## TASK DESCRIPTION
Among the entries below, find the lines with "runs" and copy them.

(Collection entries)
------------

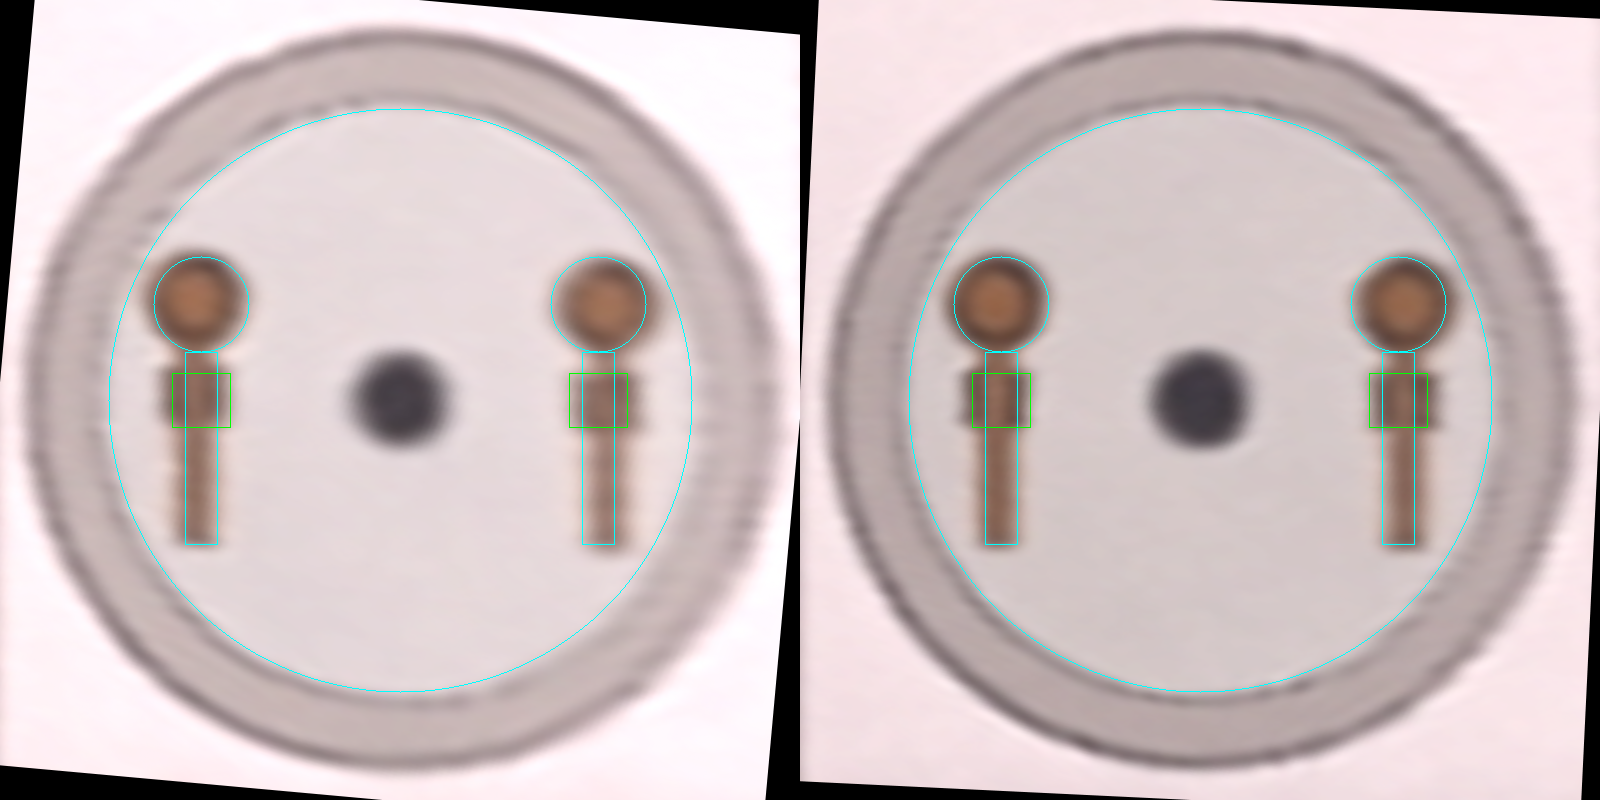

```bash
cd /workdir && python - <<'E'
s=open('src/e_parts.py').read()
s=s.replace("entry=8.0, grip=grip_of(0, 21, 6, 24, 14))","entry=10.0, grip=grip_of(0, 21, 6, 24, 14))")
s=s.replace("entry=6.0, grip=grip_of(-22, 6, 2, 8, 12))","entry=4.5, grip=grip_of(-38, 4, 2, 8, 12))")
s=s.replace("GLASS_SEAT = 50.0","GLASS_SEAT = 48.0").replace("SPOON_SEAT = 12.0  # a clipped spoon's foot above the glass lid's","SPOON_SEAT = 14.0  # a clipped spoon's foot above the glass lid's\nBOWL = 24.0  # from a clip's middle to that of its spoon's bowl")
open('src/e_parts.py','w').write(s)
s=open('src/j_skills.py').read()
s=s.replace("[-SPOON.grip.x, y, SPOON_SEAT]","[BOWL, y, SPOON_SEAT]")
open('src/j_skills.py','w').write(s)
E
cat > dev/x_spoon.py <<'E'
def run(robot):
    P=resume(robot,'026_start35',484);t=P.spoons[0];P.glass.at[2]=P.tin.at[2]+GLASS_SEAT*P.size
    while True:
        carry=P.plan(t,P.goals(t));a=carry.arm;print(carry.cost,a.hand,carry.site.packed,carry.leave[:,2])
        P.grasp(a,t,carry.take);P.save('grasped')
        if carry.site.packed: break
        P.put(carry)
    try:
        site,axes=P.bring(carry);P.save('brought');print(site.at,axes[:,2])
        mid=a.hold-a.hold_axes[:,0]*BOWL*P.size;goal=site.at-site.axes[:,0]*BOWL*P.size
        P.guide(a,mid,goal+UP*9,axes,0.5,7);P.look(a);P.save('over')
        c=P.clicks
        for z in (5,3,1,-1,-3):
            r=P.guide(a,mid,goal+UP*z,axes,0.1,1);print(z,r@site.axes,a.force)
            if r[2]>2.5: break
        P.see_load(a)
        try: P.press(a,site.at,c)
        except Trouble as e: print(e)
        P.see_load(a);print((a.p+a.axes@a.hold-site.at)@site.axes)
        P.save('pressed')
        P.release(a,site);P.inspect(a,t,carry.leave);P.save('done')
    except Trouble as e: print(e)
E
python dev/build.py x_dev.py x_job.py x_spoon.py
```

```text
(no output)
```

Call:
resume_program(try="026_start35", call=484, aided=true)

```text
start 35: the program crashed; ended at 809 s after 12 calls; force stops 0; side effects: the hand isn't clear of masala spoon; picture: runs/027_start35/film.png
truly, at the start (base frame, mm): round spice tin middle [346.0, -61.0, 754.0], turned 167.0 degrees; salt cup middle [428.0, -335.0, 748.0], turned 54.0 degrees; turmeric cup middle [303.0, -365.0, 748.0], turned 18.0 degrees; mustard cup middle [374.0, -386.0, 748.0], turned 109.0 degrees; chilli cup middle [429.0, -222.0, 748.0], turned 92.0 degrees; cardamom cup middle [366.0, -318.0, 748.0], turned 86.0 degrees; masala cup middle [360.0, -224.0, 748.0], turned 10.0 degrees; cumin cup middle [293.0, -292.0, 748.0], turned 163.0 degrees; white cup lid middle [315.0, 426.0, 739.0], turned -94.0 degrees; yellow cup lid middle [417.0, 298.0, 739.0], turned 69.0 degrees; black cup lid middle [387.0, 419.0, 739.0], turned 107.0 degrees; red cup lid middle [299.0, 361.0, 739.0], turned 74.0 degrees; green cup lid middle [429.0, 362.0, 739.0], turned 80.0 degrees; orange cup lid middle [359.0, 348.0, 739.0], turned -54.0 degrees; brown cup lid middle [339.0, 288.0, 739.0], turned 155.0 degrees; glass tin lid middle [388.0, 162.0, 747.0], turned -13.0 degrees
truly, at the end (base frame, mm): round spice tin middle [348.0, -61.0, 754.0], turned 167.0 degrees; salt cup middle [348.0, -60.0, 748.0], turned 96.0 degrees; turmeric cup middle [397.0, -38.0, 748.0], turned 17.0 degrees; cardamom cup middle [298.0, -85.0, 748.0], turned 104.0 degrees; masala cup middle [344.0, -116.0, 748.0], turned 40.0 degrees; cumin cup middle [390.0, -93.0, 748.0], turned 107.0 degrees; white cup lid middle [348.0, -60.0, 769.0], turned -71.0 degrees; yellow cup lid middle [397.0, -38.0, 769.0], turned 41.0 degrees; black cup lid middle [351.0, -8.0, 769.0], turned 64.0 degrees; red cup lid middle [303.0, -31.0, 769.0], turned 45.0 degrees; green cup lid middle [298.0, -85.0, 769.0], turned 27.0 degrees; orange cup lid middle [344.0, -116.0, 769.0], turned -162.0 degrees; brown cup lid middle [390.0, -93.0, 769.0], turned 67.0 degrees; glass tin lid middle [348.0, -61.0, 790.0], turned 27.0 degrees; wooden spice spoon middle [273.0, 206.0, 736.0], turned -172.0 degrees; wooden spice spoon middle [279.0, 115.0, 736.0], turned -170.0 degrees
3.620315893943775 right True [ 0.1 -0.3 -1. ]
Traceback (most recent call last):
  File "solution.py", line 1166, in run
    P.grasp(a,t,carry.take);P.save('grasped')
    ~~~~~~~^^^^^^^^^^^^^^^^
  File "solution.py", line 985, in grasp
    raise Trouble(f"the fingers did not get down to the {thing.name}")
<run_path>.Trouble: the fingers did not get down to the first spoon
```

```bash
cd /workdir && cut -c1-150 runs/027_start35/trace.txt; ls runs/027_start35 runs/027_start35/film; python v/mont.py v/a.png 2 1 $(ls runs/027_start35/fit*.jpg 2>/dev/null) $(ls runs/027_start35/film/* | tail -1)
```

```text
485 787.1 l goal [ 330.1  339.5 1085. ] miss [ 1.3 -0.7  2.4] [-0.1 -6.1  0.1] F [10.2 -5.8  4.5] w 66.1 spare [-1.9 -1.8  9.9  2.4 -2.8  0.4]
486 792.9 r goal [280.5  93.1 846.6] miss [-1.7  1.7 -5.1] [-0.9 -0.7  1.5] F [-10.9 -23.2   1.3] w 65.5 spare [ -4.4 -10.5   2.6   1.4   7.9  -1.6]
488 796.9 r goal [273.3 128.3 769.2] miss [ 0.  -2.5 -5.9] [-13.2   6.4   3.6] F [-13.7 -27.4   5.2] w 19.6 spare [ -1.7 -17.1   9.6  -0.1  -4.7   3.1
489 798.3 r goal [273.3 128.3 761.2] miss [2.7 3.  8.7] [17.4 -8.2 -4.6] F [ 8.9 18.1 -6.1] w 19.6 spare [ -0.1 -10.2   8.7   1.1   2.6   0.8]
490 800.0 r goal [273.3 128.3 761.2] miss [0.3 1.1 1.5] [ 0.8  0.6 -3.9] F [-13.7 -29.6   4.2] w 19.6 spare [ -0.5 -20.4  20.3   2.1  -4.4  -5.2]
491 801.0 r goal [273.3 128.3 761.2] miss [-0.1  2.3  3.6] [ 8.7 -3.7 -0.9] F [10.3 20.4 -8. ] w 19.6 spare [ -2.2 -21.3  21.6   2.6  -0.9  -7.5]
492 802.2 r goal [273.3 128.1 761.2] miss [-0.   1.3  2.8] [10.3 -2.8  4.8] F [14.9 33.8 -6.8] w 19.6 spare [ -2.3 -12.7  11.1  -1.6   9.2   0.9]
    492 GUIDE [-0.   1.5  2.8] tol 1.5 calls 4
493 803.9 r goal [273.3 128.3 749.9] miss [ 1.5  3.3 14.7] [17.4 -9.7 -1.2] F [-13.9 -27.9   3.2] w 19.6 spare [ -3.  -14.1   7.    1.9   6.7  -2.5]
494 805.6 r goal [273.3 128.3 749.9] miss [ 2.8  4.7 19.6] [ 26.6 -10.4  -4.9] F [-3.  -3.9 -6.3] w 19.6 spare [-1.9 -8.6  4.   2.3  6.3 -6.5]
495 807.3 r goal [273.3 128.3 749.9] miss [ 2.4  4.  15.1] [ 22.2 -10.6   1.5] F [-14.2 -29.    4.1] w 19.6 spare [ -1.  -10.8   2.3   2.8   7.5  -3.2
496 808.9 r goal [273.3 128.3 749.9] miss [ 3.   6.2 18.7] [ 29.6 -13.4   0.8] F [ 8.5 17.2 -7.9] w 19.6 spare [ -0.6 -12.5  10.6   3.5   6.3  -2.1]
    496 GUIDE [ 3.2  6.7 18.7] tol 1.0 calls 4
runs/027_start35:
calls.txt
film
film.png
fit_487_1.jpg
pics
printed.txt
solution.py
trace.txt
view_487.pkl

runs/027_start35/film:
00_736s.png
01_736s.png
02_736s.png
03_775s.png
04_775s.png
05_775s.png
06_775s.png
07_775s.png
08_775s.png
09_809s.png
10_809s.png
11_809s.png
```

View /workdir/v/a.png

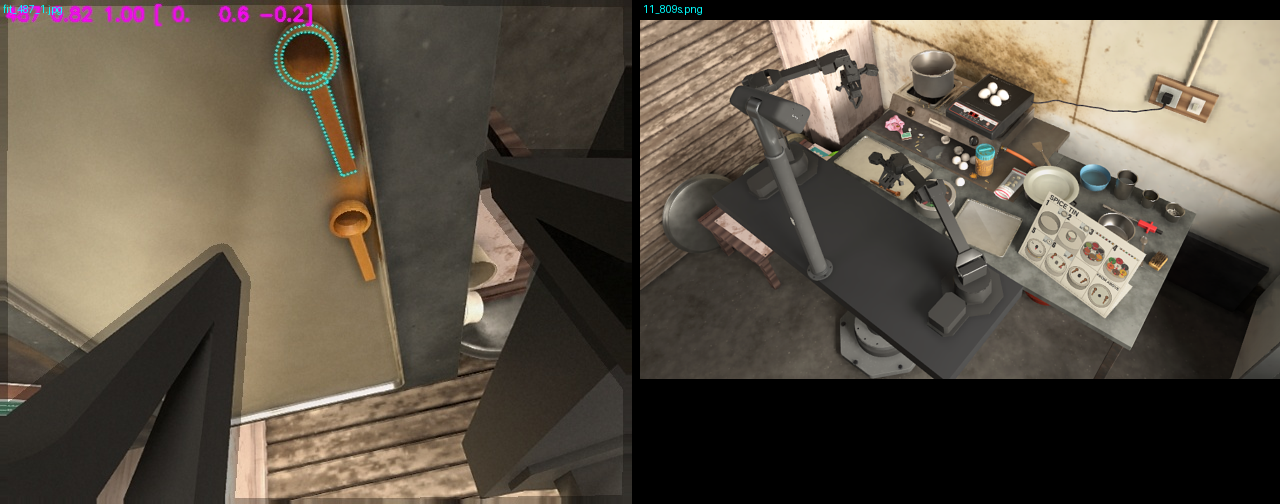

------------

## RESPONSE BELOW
start 35: the program crashed; ended at 809 s after 12 calls; force stops 0; side effects: the hand isn't clear of masala spoon; picture: runs/027_start35/film.png
cd /workdir && cut -c1-150 runs/027_start35/trace.txt; ls runs/027_start35 runs/027_start35/film; python v/mont.py v/a.png 2 1 $(ls runs/027_start35/fit*.jpg 2>/dev/null) $(ls runs/027_start35/film/* | tail -1)
runs/027_start35:
runs/027_start35/film:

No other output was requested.